12.30 - Forest Practice Regulations:
The objective of this program is to maximize sustained production of high-quality timber while protecting soil, water, wildlife, recreation and other values associated with forest land. Activities include regulating timber harvesting operations on nonfederal timberlands, carrying out studies of causes and effects of soil erosion, issuing licenses to timber operators and assisting taxing agencies in their administration of taxes on timber and timberland.

12.40 - Forest Resource Inventory and Assessment:
This program provides information to assist in the formulation and analysis of resource policies and practices regarding fire protection, watershed protection and resource management. Activities include assessing forest and range land conditions; developing and maintaining the data and tools used in the California Fire Plan; identifying policy options for improving conditions across all wildland resources; publishing forest and range assessments; designing and conducting inventories to gather forest and range land data; developing a data storage, retrieval and analytical system; producing maps displaying soil and vegetation types; and providing comment on the U.S. Forest Service Resources Planning Act, National Forest Management Act and Soil Conservation Service Resource Conservation Act processes.

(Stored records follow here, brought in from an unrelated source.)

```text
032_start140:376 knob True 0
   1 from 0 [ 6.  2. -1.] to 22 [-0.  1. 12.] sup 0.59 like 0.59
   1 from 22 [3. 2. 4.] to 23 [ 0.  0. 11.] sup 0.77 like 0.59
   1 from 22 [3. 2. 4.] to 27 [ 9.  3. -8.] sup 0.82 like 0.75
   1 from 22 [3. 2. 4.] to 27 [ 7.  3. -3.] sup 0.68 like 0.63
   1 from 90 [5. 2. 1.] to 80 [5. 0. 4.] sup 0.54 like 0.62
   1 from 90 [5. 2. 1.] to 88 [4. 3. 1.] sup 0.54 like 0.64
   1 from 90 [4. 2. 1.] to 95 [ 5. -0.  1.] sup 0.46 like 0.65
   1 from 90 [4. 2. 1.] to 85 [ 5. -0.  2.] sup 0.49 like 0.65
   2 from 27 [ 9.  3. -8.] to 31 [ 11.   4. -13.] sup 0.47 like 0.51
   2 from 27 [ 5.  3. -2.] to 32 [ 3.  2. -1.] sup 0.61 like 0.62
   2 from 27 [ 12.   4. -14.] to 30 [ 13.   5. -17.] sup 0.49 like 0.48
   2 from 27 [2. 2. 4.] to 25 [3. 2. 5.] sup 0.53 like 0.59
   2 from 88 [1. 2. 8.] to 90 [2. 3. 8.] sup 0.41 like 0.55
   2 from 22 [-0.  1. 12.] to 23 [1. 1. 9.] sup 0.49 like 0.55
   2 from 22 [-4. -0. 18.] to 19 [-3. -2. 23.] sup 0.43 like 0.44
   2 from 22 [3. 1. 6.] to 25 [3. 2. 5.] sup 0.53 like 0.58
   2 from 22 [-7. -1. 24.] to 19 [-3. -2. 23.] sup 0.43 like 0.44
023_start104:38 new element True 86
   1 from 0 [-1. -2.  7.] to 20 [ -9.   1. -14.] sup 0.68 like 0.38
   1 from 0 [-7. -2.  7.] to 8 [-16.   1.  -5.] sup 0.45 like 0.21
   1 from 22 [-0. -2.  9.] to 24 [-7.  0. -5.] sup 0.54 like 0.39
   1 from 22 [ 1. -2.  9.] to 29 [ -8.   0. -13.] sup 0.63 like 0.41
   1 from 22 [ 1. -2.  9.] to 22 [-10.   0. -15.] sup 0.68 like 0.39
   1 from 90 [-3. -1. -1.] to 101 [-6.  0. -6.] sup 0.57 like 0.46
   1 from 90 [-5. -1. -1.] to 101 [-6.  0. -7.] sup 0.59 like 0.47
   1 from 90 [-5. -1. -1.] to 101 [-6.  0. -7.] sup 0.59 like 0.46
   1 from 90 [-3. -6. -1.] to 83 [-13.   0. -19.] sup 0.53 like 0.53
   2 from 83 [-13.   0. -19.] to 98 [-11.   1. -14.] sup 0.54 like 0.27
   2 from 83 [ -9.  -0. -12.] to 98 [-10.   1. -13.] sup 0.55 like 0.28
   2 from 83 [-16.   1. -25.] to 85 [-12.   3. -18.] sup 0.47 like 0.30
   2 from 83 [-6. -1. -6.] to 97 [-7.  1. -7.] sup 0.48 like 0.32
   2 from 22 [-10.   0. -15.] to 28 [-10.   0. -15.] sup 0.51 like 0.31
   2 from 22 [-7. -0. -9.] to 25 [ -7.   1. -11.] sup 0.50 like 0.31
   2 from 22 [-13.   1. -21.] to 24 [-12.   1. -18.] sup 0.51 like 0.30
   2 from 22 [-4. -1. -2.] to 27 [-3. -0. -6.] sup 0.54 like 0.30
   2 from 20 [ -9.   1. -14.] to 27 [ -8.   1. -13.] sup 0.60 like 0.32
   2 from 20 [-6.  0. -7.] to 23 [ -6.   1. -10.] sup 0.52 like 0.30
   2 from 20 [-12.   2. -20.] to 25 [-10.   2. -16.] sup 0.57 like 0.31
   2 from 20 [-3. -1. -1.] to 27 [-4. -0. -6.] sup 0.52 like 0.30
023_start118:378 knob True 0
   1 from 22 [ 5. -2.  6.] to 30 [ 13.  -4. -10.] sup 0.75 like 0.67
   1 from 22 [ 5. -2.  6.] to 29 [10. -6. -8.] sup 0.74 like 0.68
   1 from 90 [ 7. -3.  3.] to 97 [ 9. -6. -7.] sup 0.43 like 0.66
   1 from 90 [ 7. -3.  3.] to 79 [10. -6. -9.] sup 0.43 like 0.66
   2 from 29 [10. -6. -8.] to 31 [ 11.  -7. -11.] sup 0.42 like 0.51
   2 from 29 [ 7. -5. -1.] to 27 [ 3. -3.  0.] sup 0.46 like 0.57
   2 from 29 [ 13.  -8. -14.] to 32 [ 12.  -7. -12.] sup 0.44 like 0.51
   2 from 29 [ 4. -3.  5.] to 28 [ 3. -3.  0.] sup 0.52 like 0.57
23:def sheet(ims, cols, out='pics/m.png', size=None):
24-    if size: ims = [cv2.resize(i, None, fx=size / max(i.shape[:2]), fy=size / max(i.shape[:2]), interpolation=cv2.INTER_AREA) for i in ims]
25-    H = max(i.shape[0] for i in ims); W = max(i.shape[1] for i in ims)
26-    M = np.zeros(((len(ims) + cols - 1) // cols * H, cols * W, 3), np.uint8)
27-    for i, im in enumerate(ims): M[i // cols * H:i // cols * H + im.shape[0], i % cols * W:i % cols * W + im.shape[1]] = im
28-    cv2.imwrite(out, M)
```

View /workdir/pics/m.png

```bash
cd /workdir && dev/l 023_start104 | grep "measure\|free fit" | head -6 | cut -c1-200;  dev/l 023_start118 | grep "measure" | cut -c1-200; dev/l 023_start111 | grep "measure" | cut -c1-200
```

12.60 - CalFED Distributed Administration:
The Budget Act of 2006 transferred the administrative function for the CALFED Bay-Delta Program to the Department of Forestry and Fire Protection. This program continues to provide administrative services for the CALFED Bay-Delta Program, which is under the Resources Agency.


The objective of this program is to provide executive leadership, policy direction and administrative services required for the successful completion of the Department's objectives. Department headquarters provides leadership through the executive office and through central services in accounting, budgeting, business services, human resources, information technology, program accountability and program and systems analysis. Department field units provide localized general support services in a variety of locations throughout in the state.